Au printemps 2018 l’actuel Président de la République fraîchement élu déclarait : “Au fond nous sommes le seul pays de la Francophonie qui ne vit qu’en français… Il n’y a que les Français qui n’ont que le français…” (Lire aussi Le Président se trompe, Enbata N°2334 de juin 2018).
Le Président Macron serait-il donc, comme ses principaux opposants, Marine Le Pen et Jean-Luc Mélanchon, un fidèle héritier des pères fondateurs du monolithisme français qui, sous la Terreur de 1793 et 1794, décrétèrent l’éradication des “langues de France” autres que le français ?
Ils n’eurent pas le temps d’arriver à leurs fins, mais il reste d’eux des lois négatives, qui servent de temps en temps et surtout cette volonté de corseter la France dans la langue unique : d’abord langue du Roy, puis langue de la République.
Ce projet ethnocide n’a jamais été renié ni aboli par leurs successeurs républicains, monarchistes ou napoléoniens : à travers tous les régimes politiques, les gouvernements français successifs de diverses obédiences ont gardé ce cap négatif dans leurs paroles comme dans leurs actes, jusqu’à une période récente.
Pour les paroles nous disposons d’un florilège impressionnant de propos ethnocides. En voici quelques échantillons.
Le 8 décembre 1792, le député Lauthemas déclare à l’Assemblée nationale : “Partout où les communications sont gênées par les idiomes particuliers, qui n’ont aucune espèce d’illustration et ne sont qu’un reste de barbarie des siècles passés, on s’empressera de prendre tous les moyens nécessaires pour les faire disparaître le plus tôt possible”.
Le 30 septembre 1793 l’abbé Grégoire, député de la Convention, propose au Comité de l’Instruction publique “d’extirper cette diversité d’idiomes grossiers, qui prolongent l’enfance de la raison et la vieillesse des préjugés.”
Et le 4 juin 1794 il présente à l’Assemblée un rapport “sur la nécessité et les moyens d’anéantir les patois et d’universaliser l’usage de la langue française”, pour “uniformer le langage d’une grande nation”.
Le 27 janvier 1794, le député Barère : “Nous avons révolutionné le gouvernement, les moeurs, la pensée, révolutionnons aussi la langue ; le fédéralisme et la superstition parlent bas-breton ; l’émigration et la haine de la République parlent allemand ; la contre-révolution parle italien ; le fanatisme parle basque. Cassons ces instruments de dommage et d’erreur.”
En 1833 sous le règne de Louis-Philippe le ministre de l’éducation nationale Guizot impose par la loi le monopole du français dans l’enseignement primaire. La même année l’inspecteur du canton de Mauléon : “J’ai exigé des instituteurs l’abolition entière de l’usage de la langue basque en classe. Je leur ai également recommandé d’abandonner entièrement la pratique de la lecture en basque, suivie dans tous les temps dans leurs écoles.”

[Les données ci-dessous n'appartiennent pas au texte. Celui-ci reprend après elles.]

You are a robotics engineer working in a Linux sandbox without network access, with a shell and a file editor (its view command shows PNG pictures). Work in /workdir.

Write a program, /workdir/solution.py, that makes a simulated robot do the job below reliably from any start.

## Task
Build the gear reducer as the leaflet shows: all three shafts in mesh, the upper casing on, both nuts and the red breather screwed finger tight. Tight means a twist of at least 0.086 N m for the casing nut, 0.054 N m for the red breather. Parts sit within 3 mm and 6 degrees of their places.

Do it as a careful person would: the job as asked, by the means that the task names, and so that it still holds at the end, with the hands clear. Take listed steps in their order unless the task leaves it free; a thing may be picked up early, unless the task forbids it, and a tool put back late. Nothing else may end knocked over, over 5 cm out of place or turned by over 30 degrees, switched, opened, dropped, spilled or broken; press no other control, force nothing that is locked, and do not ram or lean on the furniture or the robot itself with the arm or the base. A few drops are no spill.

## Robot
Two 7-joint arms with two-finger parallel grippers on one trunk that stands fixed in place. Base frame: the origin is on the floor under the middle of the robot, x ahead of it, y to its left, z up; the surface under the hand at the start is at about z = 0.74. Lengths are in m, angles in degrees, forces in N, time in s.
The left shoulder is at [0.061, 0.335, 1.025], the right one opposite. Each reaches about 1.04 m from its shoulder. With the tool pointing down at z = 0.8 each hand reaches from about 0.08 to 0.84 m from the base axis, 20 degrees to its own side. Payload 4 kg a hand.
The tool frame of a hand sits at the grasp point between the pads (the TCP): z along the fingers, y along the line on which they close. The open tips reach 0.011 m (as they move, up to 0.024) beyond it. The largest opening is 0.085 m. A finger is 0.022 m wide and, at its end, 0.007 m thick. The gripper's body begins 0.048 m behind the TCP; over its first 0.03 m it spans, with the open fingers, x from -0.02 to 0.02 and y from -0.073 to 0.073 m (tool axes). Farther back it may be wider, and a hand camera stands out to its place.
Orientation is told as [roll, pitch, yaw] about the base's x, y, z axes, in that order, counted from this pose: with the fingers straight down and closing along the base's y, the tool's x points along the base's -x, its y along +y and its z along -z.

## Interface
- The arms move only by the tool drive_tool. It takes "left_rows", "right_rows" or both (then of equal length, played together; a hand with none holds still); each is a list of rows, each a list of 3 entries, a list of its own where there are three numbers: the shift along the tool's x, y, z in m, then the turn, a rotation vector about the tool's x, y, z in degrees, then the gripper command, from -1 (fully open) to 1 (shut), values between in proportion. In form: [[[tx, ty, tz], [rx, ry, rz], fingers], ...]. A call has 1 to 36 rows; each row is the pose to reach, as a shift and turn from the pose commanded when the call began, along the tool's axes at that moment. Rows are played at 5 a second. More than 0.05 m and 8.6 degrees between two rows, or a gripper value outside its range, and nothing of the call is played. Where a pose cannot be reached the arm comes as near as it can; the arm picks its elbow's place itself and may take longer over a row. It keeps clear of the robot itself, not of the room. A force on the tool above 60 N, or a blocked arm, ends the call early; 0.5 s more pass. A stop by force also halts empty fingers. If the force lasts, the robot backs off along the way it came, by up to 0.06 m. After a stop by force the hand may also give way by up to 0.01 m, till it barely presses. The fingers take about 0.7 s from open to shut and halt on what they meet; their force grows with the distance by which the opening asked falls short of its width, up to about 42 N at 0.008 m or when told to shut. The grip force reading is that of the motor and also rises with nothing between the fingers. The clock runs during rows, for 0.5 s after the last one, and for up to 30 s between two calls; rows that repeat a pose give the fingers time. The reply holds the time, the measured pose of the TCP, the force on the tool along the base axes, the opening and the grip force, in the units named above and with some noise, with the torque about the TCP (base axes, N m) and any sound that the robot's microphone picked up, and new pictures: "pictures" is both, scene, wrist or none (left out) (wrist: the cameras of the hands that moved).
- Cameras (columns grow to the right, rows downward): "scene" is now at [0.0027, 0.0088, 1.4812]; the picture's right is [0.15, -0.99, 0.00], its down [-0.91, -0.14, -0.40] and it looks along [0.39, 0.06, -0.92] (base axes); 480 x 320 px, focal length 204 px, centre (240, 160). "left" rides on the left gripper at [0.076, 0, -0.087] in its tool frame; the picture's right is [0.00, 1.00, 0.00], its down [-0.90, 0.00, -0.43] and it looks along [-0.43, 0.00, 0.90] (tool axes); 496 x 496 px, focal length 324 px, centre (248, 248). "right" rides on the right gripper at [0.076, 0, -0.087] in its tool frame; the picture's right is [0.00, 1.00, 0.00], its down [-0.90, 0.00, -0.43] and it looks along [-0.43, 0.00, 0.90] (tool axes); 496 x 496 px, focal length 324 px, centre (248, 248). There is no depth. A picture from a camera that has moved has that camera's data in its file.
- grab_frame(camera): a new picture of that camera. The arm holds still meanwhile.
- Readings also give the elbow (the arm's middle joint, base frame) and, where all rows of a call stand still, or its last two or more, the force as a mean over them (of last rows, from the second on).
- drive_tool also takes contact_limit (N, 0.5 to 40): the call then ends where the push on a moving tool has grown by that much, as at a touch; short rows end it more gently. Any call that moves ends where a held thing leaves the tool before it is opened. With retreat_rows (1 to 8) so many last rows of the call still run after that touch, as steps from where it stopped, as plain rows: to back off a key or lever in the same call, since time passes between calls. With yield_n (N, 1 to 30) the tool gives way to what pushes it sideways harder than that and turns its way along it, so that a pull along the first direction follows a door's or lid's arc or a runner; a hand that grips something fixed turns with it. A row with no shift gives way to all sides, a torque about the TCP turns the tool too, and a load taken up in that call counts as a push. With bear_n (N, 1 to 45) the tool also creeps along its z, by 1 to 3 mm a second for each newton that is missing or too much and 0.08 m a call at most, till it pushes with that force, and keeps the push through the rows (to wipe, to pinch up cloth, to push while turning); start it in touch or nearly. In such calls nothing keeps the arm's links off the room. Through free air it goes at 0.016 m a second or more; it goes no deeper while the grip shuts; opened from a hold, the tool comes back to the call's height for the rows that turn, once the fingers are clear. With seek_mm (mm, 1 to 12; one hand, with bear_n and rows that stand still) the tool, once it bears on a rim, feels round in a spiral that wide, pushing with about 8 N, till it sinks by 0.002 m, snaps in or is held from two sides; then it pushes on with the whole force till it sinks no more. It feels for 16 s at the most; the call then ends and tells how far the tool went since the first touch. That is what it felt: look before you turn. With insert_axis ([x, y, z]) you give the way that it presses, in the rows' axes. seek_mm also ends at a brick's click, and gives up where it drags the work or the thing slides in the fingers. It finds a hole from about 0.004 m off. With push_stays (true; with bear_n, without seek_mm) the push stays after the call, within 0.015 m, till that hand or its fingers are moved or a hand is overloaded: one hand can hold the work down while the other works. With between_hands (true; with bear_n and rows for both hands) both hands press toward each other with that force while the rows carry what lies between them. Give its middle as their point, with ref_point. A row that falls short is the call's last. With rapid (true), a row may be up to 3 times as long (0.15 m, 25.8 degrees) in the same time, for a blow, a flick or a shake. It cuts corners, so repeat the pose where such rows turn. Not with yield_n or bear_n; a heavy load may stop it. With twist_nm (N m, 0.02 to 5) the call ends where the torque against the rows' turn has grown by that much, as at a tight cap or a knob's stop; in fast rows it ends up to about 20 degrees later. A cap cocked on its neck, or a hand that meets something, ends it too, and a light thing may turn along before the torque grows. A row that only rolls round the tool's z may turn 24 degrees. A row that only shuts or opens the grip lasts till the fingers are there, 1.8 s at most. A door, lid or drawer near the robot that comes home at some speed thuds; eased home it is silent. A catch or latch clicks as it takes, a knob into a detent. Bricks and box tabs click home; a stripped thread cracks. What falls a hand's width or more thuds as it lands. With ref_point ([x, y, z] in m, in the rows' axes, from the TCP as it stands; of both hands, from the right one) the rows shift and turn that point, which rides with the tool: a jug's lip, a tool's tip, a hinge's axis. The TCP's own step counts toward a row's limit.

En 1846, dans les écoles de Saint-Palais, il est interdit “de proférer aucune parole grossière comme aussi de parler basque –même pendant les récréations.” Toujours en 1846 le préfet des Basses-Pyrénées : “Nos écoles au Pays Basque ont particulièrement pour objet de substituer la langue française au basque.” Vous avez bien lu : il ne s’agit pas d’ajouter le français à la “langue régionale”, mais de l’imposer à sa place en éliminant cette dernière.
Vers la fin du XXe siècle, sous la pression conjuguée de l’Europe et de l’enseignement des “langues régionales” par immersion dans des écoles privées mais laïques, l’état français a sensiblement assoupli sa ligne linguistique en faisant une certaine place à ces langues. Mais voici que la méthode immersive est remise en question par certains propos de ministres, notamment ceux de l’éducation.
Devant le tollé soulevé en Bretagne, il a recadré sa déclaration dans un sens apaisant, sinon rassurant.
Plus menaçante encore la petite phrase assénée par la ministre de la cohésion des territoires sur l’inconstitutionnalité de l’enseignement par immersion de ces langues dans l’école publique, donc aussi, je présume, dans l’enseignement privé sous contrat qui est soumis aux mêmes règles. Or l’on sait que seule l’immersion permet aux élèves de s’exprimer également dans les deux langues.
Restons donc vigilants pour résister par tous les moyens pacifiques à toute agression.